Sex steroid effects on immune cells. Many lung diseases involve a substantial inflammatory component with key players such as DC and monocytes/macrophages that are particularly important in the initial response to antigens, CD4+ lymphocytes, regulatory T cells (Tregs), B lymphocytes, and other immune cells. In diseases such as asthma, mast cells, CD4+ T lymphocytes, and eosinophils are particularly important. Interactions between antigen-presenting cells and naive CD4 T lymphocytes induces the generation of polarized T lymphocytes characterized at Th1 (predominantly INF-γ secreting) or Th2 (predominantly IL-4 secreting); Th2 polarized cells subsequently have additional downstream effects on B-cell antibody secretion that may further enhance mast cell activation. The effects of estrogen (E), progesterone (P), or testosterone (T) on different types of immune cells have been examined to varying and incomplete extents (see Section IV.E), mostly in the context of autoimmune diseases. This figure schematically summarizes current knowledge of sex steroid effects on specific types of immune cells that are particularly important in lung diseases and illustrates the likely overall complex effect of sex steroids on immune function. An important caveat not represented here (see Ref. 453) is that sex steroid effects on immune cell and function is dependent on concentration, timing and duration, and context of exposure.
Figure 3.
Figure 3.
Summary of sex steroid effects on individual cell types of the lung. Many cell types are involved in the pathogenesis of lung disease. Therefore, individual effects of sex steroids must be integrated to achieve a better understanding of sex hormone effects in the manifestation, exacerbation, or alleviation of these diseases as a whole. Androgens, estrogen, and progesterone can have different effects at the cellular level that are concentration-, dose-, and time-dependent (which are described in the text). In general, progesterone and estrogen can either enhance or counterbalance their mutual effects in the female, whereas androgens generally have opposing effects, compared with estrogen, in the male.
Figure 4.
Figure 4.
Sex steroid effects in asthma. The complex effects of individual sex steroids on specific cell types of the lung, as well as cooperative vs. opposing effects of different sex steroids within a cell type, are illustrated in the case of asthma (with the caveat that current knowledge of sex steroid effects in asthma is limited). Asthma represents an inflammation-driven response of the airway to environmental or intrinsic allergens, pollutants, and other factors such as cigarette smoke. In response, the airway undergoes structural changes represented by epithelial thickening with increased mucous production, ASM proliferation, and hyperreactivity, as well as remodeling of the extracellular matrix.
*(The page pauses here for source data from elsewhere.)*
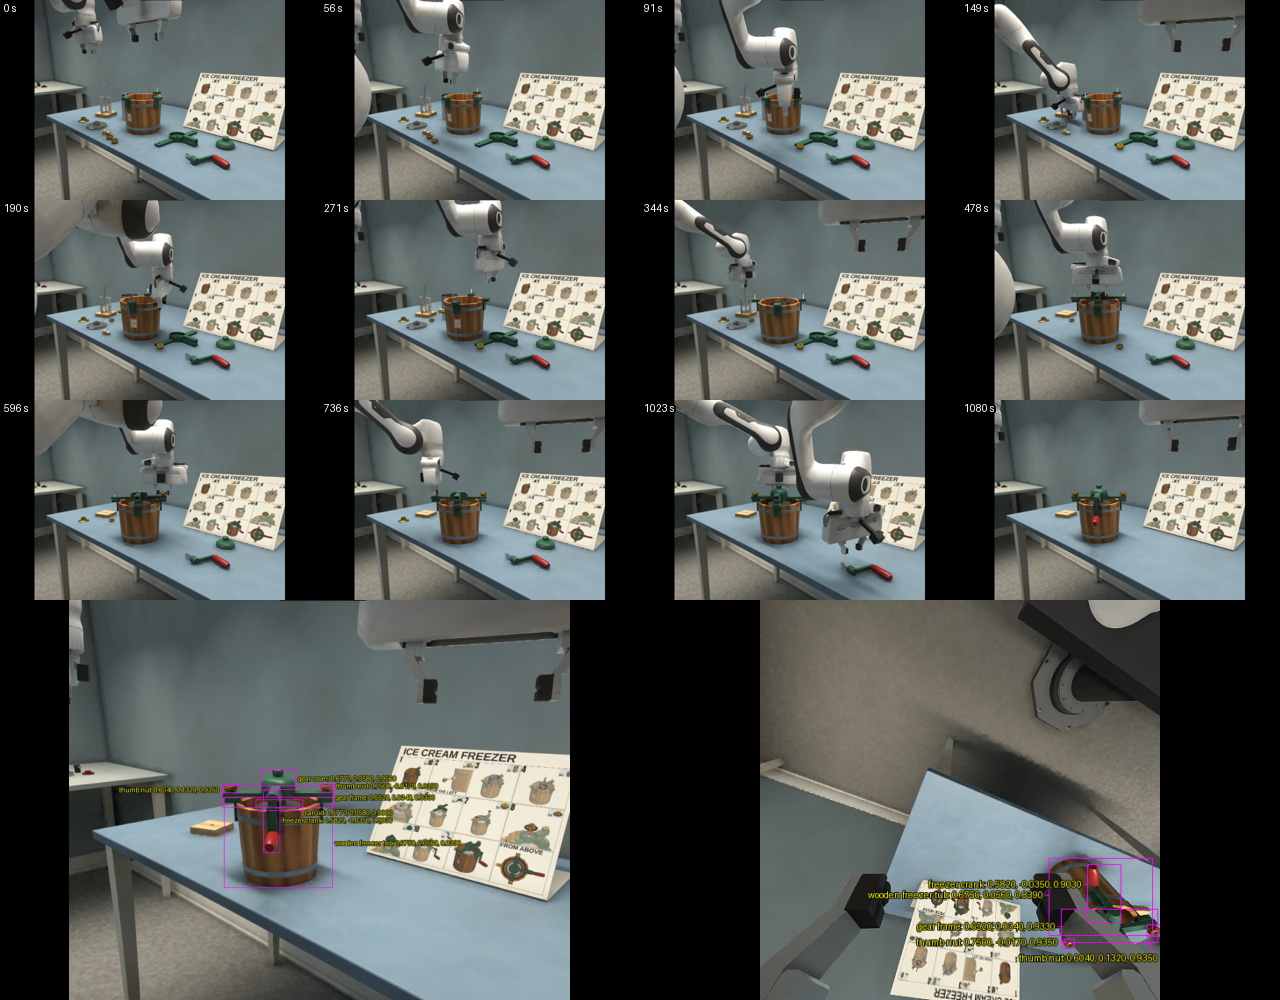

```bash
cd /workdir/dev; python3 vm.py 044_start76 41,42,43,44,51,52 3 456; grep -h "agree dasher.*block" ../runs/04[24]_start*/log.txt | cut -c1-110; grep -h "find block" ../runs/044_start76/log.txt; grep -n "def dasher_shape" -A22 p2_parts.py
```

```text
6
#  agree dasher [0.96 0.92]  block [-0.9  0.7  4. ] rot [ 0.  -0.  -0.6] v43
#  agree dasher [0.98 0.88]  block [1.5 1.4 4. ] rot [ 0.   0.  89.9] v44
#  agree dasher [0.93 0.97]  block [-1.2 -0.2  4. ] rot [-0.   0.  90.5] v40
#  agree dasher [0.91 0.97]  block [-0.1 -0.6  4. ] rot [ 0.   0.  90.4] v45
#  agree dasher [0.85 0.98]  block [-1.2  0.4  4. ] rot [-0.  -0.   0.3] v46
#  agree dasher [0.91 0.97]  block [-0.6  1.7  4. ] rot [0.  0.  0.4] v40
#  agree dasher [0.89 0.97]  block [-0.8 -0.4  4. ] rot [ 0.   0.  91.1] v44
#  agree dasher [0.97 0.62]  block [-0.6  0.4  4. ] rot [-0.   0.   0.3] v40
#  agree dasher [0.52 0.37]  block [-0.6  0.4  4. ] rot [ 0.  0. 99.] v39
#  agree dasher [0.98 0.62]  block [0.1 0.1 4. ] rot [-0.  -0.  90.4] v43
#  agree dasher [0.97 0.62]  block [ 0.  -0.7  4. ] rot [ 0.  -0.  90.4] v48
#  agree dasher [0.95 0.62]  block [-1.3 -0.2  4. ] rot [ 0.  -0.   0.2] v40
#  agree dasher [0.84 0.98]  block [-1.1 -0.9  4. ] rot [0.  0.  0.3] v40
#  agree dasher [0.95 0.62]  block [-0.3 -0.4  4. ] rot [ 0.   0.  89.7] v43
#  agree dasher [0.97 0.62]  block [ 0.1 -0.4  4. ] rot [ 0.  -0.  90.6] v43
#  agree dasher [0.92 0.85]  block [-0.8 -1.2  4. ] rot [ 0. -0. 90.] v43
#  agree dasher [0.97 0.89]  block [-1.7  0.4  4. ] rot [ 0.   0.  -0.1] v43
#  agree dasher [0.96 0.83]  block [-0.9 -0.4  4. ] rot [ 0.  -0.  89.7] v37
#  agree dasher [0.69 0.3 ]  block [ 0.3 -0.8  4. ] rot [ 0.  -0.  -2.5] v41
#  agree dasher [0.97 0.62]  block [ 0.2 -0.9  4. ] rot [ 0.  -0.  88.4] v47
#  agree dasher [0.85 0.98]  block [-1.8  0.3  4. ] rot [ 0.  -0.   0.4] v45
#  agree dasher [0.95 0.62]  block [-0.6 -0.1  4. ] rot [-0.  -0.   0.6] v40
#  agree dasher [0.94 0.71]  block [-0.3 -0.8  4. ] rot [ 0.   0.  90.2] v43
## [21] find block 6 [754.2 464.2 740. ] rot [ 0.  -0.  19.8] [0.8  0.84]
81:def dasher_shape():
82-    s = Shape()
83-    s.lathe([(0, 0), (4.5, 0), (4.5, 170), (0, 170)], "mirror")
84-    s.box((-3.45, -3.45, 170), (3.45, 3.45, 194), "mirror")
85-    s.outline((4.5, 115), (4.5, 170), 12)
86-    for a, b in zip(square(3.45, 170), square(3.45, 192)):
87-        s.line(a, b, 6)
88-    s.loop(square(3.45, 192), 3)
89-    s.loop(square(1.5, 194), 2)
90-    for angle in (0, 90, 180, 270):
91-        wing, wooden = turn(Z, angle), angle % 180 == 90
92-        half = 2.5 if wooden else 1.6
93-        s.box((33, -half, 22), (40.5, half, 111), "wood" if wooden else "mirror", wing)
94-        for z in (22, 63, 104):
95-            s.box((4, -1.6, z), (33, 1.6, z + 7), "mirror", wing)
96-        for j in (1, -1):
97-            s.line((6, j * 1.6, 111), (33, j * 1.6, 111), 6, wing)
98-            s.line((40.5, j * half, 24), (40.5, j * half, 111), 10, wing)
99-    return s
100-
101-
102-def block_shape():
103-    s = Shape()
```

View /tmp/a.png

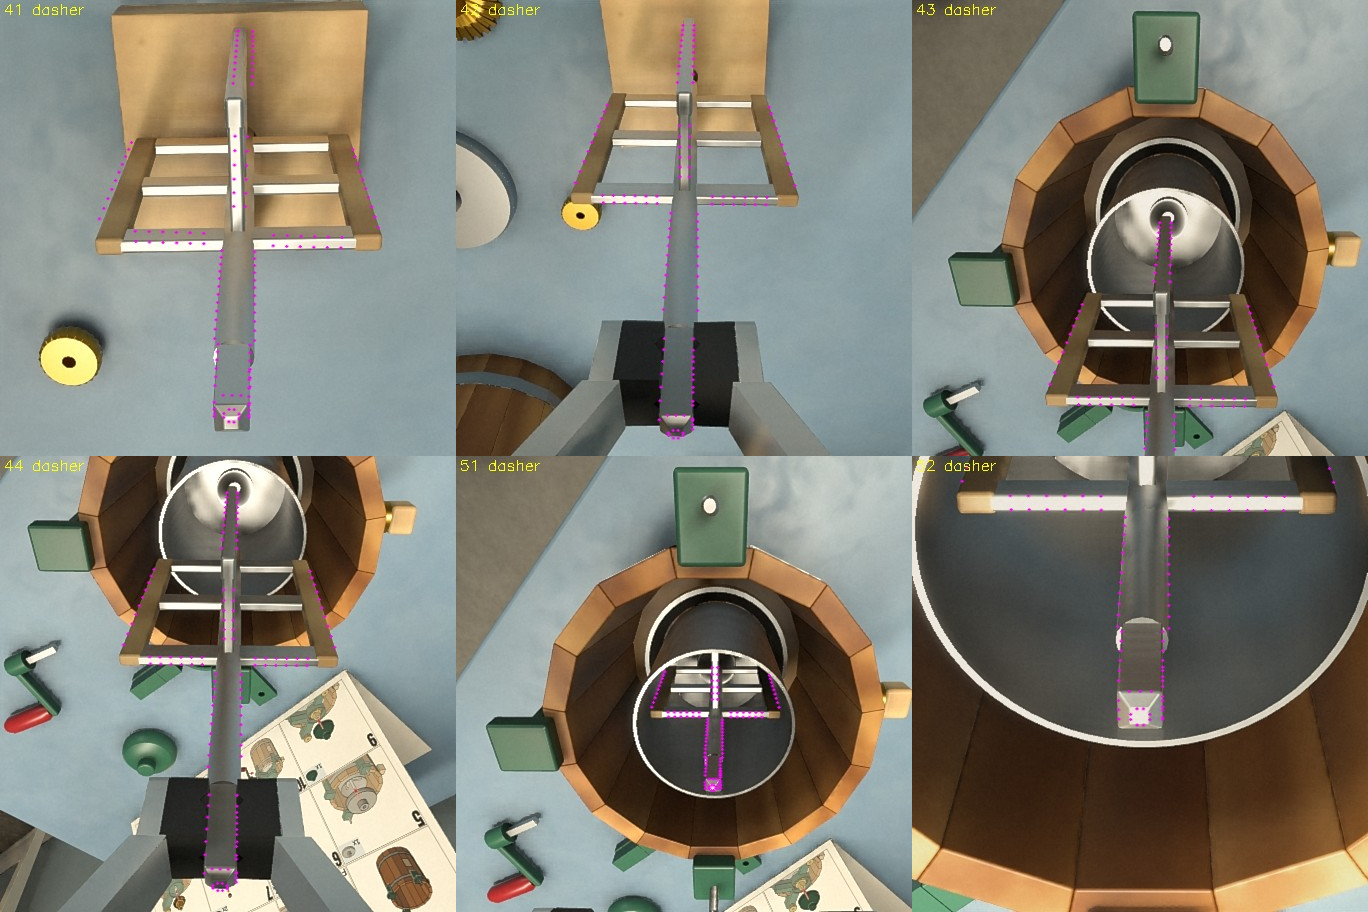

Sex steroids, especially estrogens, may on the one hand have detrimental effects on airway structure/function by enhancing inflammation or epithelial and ASM proliferation, while also alleviating symptoms via reducing [Ca2+]i in ASM and thus enhancing bronchodilation. Complicating these effects is the sometimes additive, sometimes opposing, effect of other sex steroids. For example, progesterone may also enhance Th2 inflammation and cell proliferation but further bronchodilation. On the other hand, estrogen and progesterone have opposing effects on eNO. In general, testosterone has effects opposite to those of female sex steroids (but note the enhancement of ASM proliferation).